19 S.E.2d 320 | Ga. Ct. App. | 1942
The court did not err in dismissing the certiorari.
Before pleading to the merits the defendant moved to quash the indictment because of a misjoinder of offenses, the offenses charged in the first four counts being of a nature different from the offenses charged in counts 5 and 6. The court overruled the motion and the defendant excepted.
The State introduced evidence tending to establish each of the counts. At the conclusion of the State's evidence the solicitor-general *733 abandoned counts 1, 4, 5, and 6. The defendant introduced evidence on the remaining counts, 2 and 3. The jury returned a verdict against the defendant on these counts. A petition for certiorari was sanctioned. At the hearing the court dismissed the certiorari.
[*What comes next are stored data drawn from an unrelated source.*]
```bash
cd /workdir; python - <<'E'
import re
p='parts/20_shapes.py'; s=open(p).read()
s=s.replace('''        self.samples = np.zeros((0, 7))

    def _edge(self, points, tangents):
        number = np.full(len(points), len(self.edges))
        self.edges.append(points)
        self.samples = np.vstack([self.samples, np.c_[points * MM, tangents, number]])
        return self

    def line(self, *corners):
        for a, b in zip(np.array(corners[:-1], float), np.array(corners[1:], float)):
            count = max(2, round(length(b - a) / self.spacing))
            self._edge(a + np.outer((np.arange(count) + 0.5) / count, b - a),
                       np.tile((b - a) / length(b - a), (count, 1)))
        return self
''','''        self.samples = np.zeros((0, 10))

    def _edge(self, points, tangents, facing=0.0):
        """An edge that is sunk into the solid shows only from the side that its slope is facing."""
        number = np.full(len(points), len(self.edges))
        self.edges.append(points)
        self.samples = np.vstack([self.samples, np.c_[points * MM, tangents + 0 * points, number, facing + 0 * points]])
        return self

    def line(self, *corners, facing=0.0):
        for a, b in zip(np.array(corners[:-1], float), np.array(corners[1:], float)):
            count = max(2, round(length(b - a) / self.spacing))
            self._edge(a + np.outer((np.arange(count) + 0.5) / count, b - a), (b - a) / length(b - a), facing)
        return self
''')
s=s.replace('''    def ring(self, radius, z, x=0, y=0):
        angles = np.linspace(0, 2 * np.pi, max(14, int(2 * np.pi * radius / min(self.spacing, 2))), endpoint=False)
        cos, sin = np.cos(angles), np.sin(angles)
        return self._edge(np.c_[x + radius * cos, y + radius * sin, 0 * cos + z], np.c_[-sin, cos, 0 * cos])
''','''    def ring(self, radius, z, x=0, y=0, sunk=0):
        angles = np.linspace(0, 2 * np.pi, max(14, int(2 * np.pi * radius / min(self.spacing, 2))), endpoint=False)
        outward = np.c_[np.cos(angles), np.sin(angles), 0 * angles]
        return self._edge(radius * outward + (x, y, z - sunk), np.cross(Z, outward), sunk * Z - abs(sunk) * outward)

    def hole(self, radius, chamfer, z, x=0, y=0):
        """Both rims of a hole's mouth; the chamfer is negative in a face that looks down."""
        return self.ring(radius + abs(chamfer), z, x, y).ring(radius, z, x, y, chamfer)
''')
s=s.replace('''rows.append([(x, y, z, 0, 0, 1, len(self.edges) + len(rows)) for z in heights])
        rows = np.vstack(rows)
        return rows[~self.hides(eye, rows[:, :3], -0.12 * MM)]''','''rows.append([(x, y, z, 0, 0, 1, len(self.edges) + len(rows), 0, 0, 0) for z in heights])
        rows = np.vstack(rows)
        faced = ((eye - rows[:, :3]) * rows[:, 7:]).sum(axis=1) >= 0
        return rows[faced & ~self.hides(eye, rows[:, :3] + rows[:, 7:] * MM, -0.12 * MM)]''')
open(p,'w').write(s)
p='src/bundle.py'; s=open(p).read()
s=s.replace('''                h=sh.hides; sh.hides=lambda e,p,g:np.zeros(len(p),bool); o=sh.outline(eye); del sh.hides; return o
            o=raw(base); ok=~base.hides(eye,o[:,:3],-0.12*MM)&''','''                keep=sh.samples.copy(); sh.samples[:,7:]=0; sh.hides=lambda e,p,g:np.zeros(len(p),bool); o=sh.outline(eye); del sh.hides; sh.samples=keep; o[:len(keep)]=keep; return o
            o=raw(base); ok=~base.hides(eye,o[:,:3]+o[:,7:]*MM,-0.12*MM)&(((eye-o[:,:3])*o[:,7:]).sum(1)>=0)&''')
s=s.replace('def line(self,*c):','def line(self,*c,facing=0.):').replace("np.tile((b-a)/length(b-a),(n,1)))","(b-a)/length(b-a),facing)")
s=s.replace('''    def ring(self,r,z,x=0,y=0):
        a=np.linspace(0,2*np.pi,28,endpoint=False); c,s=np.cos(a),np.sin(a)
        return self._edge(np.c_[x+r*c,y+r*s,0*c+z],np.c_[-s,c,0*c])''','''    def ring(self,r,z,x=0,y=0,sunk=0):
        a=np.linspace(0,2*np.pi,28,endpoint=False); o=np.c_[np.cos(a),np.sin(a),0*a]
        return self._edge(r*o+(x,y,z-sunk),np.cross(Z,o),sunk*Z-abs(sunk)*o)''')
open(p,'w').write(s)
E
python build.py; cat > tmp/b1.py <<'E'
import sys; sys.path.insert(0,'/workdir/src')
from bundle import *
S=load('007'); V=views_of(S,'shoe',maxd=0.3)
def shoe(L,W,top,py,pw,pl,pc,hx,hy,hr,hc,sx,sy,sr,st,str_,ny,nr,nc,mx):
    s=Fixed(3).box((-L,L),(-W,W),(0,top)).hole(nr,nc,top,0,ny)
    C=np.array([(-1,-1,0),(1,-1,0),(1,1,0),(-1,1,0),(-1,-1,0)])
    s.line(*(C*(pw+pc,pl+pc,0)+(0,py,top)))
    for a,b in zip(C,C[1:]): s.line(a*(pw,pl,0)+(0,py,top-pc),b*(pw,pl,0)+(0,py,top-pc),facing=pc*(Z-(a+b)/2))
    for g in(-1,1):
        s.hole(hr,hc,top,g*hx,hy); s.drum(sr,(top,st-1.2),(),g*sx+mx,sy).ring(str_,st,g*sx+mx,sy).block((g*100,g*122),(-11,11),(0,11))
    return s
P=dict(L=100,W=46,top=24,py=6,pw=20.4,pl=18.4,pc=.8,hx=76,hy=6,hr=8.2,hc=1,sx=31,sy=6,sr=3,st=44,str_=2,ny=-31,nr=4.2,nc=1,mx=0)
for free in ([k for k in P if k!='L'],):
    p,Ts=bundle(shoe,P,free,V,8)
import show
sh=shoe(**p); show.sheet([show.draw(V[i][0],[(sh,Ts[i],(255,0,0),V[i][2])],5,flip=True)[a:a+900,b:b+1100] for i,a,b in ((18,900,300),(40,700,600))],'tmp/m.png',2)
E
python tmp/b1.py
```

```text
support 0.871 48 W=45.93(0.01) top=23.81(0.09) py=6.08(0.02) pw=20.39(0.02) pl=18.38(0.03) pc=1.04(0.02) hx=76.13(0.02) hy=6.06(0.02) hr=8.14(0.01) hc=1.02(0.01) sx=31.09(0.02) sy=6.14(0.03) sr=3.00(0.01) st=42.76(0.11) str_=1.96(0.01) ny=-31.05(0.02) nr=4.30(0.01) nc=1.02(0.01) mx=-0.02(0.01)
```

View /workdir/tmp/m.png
The defendant bases her contentions for reversal, in brief, on 7 grounds: (1) Was the evidence of telephone conversations had between the witnesses and the accused, as testified to by the witnesses, admissible? (2) If the alleged conversations were themselves admissible, was the proper foundation laid for their introduction? (3) Was there a misjoinder of counts in the indictment? (4) Was lack of provocation sufficiently proved? (5) Should the court, without request by counsel for the defendant, have charged the jury that all testimony except that bearing on counts 2 and 3 should not be considered? (6) Was the venue proved? (7) Was the verdict supported by the evidence?
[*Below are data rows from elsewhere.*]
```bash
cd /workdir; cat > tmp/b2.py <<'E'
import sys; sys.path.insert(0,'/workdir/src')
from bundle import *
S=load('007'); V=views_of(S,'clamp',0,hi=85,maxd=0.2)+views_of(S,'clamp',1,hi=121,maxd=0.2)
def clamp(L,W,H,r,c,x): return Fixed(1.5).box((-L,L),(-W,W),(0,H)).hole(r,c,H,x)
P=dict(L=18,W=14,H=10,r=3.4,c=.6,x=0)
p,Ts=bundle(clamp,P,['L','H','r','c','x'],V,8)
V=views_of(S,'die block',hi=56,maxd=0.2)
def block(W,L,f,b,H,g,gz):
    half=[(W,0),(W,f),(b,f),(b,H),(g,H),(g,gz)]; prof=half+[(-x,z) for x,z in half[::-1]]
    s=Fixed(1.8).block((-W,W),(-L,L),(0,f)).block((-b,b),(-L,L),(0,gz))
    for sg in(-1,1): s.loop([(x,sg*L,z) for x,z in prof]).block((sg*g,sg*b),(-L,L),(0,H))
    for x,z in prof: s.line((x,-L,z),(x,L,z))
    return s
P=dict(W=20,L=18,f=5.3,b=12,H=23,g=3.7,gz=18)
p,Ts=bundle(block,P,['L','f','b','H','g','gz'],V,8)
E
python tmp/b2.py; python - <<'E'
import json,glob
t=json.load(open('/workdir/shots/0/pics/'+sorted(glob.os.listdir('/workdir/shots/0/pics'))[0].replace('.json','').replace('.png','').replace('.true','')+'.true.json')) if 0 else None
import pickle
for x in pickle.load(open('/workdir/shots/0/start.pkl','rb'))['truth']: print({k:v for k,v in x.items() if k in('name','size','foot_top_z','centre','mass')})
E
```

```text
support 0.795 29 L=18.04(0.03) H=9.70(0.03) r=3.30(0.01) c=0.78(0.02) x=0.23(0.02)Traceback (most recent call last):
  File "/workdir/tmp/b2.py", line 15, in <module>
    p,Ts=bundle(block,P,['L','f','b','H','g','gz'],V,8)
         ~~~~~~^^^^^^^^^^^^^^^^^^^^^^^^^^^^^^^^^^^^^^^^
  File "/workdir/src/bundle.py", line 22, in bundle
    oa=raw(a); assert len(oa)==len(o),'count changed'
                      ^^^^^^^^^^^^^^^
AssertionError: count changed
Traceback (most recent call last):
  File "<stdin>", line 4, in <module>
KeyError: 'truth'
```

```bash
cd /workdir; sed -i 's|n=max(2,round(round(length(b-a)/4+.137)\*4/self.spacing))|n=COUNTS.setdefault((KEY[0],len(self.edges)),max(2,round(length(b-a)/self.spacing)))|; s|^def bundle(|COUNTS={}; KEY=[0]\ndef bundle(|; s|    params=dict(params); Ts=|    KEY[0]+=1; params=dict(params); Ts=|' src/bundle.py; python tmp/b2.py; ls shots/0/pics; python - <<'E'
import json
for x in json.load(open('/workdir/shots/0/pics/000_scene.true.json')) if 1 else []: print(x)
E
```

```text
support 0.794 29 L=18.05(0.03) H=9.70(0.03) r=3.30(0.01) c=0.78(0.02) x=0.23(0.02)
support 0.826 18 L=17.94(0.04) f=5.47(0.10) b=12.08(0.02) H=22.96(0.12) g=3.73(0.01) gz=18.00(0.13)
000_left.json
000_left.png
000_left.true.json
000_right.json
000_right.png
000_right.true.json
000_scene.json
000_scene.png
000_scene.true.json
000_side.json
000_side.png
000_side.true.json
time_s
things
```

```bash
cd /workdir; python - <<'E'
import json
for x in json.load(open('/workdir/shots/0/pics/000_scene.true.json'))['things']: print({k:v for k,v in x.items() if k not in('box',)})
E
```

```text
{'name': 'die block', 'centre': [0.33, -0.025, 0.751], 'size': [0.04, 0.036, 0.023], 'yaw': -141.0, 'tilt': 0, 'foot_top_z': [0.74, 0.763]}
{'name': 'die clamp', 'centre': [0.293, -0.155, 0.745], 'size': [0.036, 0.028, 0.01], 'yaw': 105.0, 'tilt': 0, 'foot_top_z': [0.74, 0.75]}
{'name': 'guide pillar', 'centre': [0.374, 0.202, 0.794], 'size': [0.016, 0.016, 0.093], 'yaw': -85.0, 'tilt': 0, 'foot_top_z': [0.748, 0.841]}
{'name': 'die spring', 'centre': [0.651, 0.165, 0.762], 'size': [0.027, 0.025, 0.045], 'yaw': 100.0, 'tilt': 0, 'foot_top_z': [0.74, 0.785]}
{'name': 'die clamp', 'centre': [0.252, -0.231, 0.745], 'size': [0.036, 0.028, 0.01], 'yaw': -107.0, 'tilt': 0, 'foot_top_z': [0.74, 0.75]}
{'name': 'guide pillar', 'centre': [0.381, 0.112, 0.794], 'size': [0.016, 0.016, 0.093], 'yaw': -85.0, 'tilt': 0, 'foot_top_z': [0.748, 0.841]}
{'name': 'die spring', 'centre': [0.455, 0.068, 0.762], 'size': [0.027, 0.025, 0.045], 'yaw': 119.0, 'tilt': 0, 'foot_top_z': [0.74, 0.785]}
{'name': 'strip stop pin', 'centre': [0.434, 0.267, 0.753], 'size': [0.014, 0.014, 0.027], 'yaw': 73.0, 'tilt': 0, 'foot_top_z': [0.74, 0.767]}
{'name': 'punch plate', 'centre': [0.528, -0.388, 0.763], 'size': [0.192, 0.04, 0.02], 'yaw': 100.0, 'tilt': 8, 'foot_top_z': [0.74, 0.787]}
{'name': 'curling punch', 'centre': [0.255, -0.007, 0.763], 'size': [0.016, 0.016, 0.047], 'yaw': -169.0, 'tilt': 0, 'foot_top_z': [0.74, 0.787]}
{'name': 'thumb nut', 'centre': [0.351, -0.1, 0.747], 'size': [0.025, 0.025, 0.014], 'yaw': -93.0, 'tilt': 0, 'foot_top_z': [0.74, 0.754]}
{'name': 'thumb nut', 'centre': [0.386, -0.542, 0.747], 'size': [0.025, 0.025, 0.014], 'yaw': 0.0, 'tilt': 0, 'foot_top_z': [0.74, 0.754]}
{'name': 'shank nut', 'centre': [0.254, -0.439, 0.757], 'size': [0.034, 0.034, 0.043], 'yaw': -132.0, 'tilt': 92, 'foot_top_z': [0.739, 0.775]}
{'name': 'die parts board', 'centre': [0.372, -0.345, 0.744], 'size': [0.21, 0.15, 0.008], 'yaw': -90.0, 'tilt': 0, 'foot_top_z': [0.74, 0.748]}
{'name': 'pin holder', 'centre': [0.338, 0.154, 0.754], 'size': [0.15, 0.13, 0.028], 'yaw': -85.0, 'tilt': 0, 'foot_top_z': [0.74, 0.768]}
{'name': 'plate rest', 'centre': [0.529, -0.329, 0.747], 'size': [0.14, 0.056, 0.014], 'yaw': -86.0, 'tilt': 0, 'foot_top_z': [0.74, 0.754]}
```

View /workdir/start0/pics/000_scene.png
We see nothing to be gained by setting out the evidence in detail or entering into a detailed and lengthy discussion of the contentions of the plaintiff in error. As to the first contention, the evidence of the telephone conversation met all legal requirements to render it admissible, in so far as counts 2 and 3 are concerned. As to the second contention, a proper foundation was laid for the admission of the telephone conversation, as such conversation related to counts 2 and 3. Regarding contention 3, conceding but not deciding that the motion to quash was meritorious, this question became moot when the State abandoned counts 5 and 6. Regarding contention 4, this was a jury question; there was no error in the ruling of the court with reference to the admission of testimony on this point, and the charge of the court as to this feature was fair and full and the jury resolved this issue against the defendant. Concerning contention 5, in the absence of a written request, the charge of the court was sufficient to confine the testimony to the counts submitted to the jury. As to contention 6, the venue was sufficiently proved. As to contention 7, the evidence supported the verdict.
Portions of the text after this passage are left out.